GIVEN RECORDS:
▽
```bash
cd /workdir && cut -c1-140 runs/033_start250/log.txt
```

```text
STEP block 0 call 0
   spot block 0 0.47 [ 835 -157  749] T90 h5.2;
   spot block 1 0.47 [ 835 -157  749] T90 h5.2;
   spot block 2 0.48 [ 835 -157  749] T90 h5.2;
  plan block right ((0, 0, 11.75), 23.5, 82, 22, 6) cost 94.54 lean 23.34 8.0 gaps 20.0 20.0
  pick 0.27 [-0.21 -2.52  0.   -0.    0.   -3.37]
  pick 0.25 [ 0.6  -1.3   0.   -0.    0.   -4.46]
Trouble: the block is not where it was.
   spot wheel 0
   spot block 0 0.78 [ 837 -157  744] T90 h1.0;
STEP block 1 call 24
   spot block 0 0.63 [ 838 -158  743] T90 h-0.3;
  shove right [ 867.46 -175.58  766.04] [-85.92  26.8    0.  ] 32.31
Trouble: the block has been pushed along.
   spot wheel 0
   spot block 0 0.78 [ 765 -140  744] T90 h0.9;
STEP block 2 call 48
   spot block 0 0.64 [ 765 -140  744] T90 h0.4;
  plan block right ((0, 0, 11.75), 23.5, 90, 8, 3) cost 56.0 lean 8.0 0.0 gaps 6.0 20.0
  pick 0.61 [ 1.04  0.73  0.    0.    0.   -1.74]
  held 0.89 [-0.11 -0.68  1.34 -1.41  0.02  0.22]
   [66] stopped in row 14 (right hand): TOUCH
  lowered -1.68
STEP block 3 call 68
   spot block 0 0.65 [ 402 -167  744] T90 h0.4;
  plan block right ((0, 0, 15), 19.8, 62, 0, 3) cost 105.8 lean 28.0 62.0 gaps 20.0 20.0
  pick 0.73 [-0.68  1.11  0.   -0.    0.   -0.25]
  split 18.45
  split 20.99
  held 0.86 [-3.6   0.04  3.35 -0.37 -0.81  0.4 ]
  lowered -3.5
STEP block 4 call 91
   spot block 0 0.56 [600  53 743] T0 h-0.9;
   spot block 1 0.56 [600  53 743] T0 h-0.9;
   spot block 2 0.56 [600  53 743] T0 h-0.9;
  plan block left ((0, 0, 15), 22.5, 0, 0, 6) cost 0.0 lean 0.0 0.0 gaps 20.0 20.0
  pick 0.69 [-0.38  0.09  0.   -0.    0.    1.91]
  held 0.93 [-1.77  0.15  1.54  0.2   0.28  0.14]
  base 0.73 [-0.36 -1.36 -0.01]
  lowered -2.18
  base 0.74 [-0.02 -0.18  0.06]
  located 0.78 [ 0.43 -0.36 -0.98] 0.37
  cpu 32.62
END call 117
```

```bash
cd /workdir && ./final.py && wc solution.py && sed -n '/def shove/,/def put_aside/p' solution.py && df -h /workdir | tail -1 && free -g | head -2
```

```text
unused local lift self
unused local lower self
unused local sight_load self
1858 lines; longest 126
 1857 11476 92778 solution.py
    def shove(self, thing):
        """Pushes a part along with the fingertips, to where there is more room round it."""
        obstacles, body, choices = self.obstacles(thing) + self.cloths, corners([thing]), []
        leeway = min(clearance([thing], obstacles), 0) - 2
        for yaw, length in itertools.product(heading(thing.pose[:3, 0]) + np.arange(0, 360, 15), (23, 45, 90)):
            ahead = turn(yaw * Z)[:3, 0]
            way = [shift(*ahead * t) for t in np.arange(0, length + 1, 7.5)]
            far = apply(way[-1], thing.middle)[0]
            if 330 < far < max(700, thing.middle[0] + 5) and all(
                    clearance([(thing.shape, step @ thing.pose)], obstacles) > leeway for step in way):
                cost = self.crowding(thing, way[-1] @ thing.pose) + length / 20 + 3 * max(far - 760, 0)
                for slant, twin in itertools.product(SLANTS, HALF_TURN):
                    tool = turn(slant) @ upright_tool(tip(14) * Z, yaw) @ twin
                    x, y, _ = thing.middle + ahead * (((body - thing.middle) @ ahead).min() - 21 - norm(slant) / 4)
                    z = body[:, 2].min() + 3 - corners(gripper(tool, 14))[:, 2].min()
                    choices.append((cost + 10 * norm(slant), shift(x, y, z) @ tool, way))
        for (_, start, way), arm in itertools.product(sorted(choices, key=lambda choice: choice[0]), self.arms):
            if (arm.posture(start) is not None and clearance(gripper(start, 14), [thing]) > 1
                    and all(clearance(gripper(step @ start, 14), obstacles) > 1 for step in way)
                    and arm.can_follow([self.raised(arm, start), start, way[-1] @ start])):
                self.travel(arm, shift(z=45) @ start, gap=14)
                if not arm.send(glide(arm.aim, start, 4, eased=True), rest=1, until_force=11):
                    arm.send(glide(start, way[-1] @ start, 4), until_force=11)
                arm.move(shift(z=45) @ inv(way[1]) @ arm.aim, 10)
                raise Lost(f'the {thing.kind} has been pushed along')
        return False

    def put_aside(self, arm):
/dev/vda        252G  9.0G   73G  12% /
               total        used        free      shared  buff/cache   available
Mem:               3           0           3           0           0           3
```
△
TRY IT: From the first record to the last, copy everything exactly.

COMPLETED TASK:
```bash
cd /workdir && cut -c1-140 runs/033_start250/log.txt
```

```text
STEP block 0 call 0
   spot block 0 0.47 [ 835 -157  749] T90 h5.2;
   spot block 1 0.47 [ 835 -157  749] T90 h5.2;
   spot block 2 0.48 [ 835 -157  749] T90 h5.2;
  plan block right ((0, 0, 11.75), 23.5, 82, 22, 6) cost 94.54 lean 23.34 8.0 gaps 20.0 20.0
  pick 0.27 [-0.21 -2.52  0.   -0.    0.   -3.37]
  pick 0.25 [ 0.6  -1.3   0.   -0.    0.   -4.46]
Trouble: the block is not where it was.
   spot wheel 0
   spot block 0 0.78 [ 837 -157  744] T90 h1.0;
STEP block 1 call 24
   spot block 0 0.63 [ 838 -158  743] T90 h-0.3;
  shove right [ 867.46 -175.58  766.04] [-85.92  26.8    0.  ] 32.31
Trouble: the block has been pushed along.
   spot wheel 0
   spot block 0 0.78 [ 765 -140  744] T90 h0.9;
STEP block 2 call 48
   spot block 0 0.64 [ 765 -140  744] T90 h0.4;
  plan block right ((0, 0, 11.75), 23.5, 90, 8, 3) cost 56.0 lean 8.0 0.0 gaps 6.0 20.0
  pick 0.61 [ 1.04  0.73  0.    0.    0.   -1.74]
  held 0.89 [-0.11 -0.68  1.34 -1.41  0.02  0.22]
   [66] stopped in row 14 (right hand): TOUCH
  lowered -1.68
STEP block 3 call 68
   spot block 0 0.65 [ 402 -167  744] T90 h0.4;
  plan block right ((0, 0, 15), 19.8, 62, 0, 3) cost 105.8 lean 28.0 62.0 gaps 20.0 20.0
  pick 0.73 [-0.68  1.11  0.   -0.    0.   -0.25]
  split 18.45
  split 20.99
  held 0.86 [-3.6   0.04  3.35 -0.37 -0.81  0.4 ]
  lowered -3.5
STEP block 4 call 91
   spot block 0 0.56 [600  53 743] T0 h-0.9;
   spot block 1 0.56 [600  53 743] T0 h-0.9;
   spot block 2 0.56 [600  53 743] T0 h-0.9;
  plan block left ((0, 0, 15), 22.5, 0, 0, 6) cost 0.0 lean 0.0 0.0 gaps 20.0 20.0
  pick 0.69 [-0.38  0.09  0.   -0.    0.    1.91]
  held 0.93 [-1.77  0.15  1.54  0.2   0.28  0.14]
  base 0.73 [-0.36 -1.36 -0.01]
  lowered -2.18
  base 0.74 [-0.02 -0.18  0.06]
  located 0.78 [ 0.43 -0.36 -0.98] 0.37
  cpu 32.62
END call 117
```

```bash
cd /workdir && ./final.py && wc solution.py && sed -n '/def shove/,/def put_aside/p' solution.py && df -h /workdir | tail -1 && free -g | head -2
```

```text
unused local lift self
unused local lower self
unused local sight_load self
1858 lines; longest 126
 1857 11476 92778 solution.py
    def shove(self, thing):
        """Pushes a part along with the fingertips, to where there is more room round it."""
        obstacles, body, choices = self.obstacles(thing) + self.cloths, corners([thing]), []
        leeway = min(clearance([thing], obstacles), 0) - 2
        for yaw, length in itertools.product(heading(thing.pose[:3, 0]) + np.arange(0, 360, 15), (23, 45, 90)):
            ahead = turn(yaw * Z)[:3, 0]
            way = [shift(*ahead * t) for t in np.arange(0, length + 1, 7.5)]
            far = apply(way[-1], thing.middle)[0]
            if 330 < far < max(700, thing.middle[0] + 5) and all(
                    clearance([(thing.shape, step @ thing.pose)], obstacles) > leeway for step in way):
                cost = self.crowding(thing, way[-1] @ thing.pose) + length / 20 + 3 * max(far - 760, 0)
                for slant, twin in itertools.product(SLANTS, HALF_TURN):
                    tool = turn(slant) @ upright_tool(tip(14) * Z, yaw) @ twin
                    x, y, _ = thing.middle + ahead * (((body - thing.middle) @ ahead).min() - 21 - norm(slant) / 4)
                    z = body[:, 2].min() + 3 - corners(gripper(tool, 14))[:, 2].min()
                    choices.append((cost + 10 * norm(slant), shift(x, y, z) @ tool, way))
        for (_, start, way), arm in itertools.product(sorted(choices, key=lambda choice: choice[0]), self.arms):
            if (arm.posture(start) is not None and clearance(gripper(start, 14), [thing]) > 1
                    and all(clearance(gripper(step @ start, 14), obstacles) > 1 for step in way)
                    and arm.can_follow([self.raised(arm, start), start, way[-1] @ start])):
                self.travel(arm, shift(z=45) @ start, gap=14)
                if not arm.send(glide(arm.aim, start, 4, eased=True), rest=1, until_force=11):
                    arm.send(glide(start, way[-1] @ start, 4), until_force=11)
                arm.move(shift(z=45) @ inv(way[1]) @ arm.aim, 10)
                raise Lost(f'the {thing.kind} has been pushed along')
        return False

    def put_aside(self, arm):
/dev/vda        252G  9.0G   73G  12% /
               total        used        free      shared  buff/cache   available
Mem:               3           0           3           0           0           3
```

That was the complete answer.